Di Indonesia, sekian banyak orang yang berusaha untuk memengaruhi kebijakan publik. Mereka semakin sadar bahwa berpolitik bukan monopoli kaum elit politik belaka. Mereka semakin tahu bahwa kehidupan mereka sangat dipengaruhi oleh keputusan-keputusan politik yang sekian lama hanya ditentukan oleh kaum elit partai politik. Mereka kemudian berpartisipasi untuk menentukan jalannya proses politik di dalam negeri, bahkan di luar negeri.

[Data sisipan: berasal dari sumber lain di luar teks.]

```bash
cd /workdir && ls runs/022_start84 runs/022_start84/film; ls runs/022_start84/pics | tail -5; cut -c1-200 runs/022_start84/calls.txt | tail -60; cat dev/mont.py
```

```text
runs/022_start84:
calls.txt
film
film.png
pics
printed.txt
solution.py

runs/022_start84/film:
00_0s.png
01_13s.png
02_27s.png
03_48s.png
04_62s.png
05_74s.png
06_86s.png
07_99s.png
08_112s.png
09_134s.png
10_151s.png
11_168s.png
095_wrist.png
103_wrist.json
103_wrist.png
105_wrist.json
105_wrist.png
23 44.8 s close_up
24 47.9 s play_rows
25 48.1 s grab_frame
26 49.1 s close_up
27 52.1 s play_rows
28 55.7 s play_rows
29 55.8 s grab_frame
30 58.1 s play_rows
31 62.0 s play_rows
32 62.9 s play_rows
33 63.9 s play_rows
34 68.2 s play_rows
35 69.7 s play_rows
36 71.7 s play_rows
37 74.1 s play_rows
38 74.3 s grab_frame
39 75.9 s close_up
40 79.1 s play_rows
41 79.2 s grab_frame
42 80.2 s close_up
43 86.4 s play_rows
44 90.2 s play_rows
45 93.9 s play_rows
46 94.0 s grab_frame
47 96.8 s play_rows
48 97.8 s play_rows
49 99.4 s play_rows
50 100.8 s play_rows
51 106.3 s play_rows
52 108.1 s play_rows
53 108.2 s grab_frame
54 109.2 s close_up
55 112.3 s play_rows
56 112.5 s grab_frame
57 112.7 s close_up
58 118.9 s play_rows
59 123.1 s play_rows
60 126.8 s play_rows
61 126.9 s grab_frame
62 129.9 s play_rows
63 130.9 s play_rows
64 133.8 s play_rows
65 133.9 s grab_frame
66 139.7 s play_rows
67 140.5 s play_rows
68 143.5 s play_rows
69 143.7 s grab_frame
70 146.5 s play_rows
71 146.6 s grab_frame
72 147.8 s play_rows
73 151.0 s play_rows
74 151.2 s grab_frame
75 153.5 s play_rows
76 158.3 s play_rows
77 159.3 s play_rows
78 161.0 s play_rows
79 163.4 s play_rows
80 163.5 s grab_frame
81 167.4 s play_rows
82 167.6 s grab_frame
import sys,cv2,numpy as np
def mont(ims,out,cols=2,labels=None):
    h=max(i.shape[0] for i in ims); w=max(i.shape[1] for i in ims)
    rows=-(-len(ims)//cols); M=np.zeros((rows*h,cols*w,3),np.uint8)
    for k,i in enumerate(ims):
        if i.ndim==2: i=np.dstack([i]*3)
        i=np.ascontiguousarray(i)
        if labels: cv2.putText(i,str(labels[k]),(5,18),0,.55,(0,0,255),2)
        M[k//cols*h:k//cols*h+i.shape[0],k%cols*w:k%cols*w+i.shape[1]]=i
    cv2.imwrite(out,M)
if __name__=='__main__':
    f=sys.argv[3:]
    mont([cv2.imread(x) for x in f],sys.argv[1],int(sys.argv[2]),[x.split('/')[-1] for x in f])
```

Perlu juga kita ketahui bersama bahwa salah satu poin berdirinya partai politik adalah untuk memudahkan partisipasi masyarakat dalam penjaringan calon pemimpin. Tahap ini, hampir tidak pernah dipraktekan oleh Partai Politik. Mestinya, pola lama ini perlu dirubah. Partai Politik harus memasang radar pada setiap kepengurusan Pimpinan Anak Cabang (PAC) sampai pada tingkat kepengurusan Ranting Partai untuk menjala atau menjaring kader yang potensial dan berintegritas serta memiliki rekam jejak dan pengalaman organisasi yang jelas dalam kancah politik.
Jika melalui penjaringan itu mendapat kader, maka itulah yang kemudian didorong oleh partai politik bersama masyarakat dengan catatan tanpa embel-embel (Mahar Politik) lagi, agar rakyat dalam sistem demokrasi kapitalis ini tidak sekedar menjadi “tumbal politik”. Sistem ini bisa mencegah kapitalisasi demokrasi oleh mafia politik.
Penulis adalah Presidium Germas PMKRI Cabang Jakarta Timur, St. Petrus Kanisius dan Alumni Mahasiswa Hukum Universitas Borobudur, Jakarta.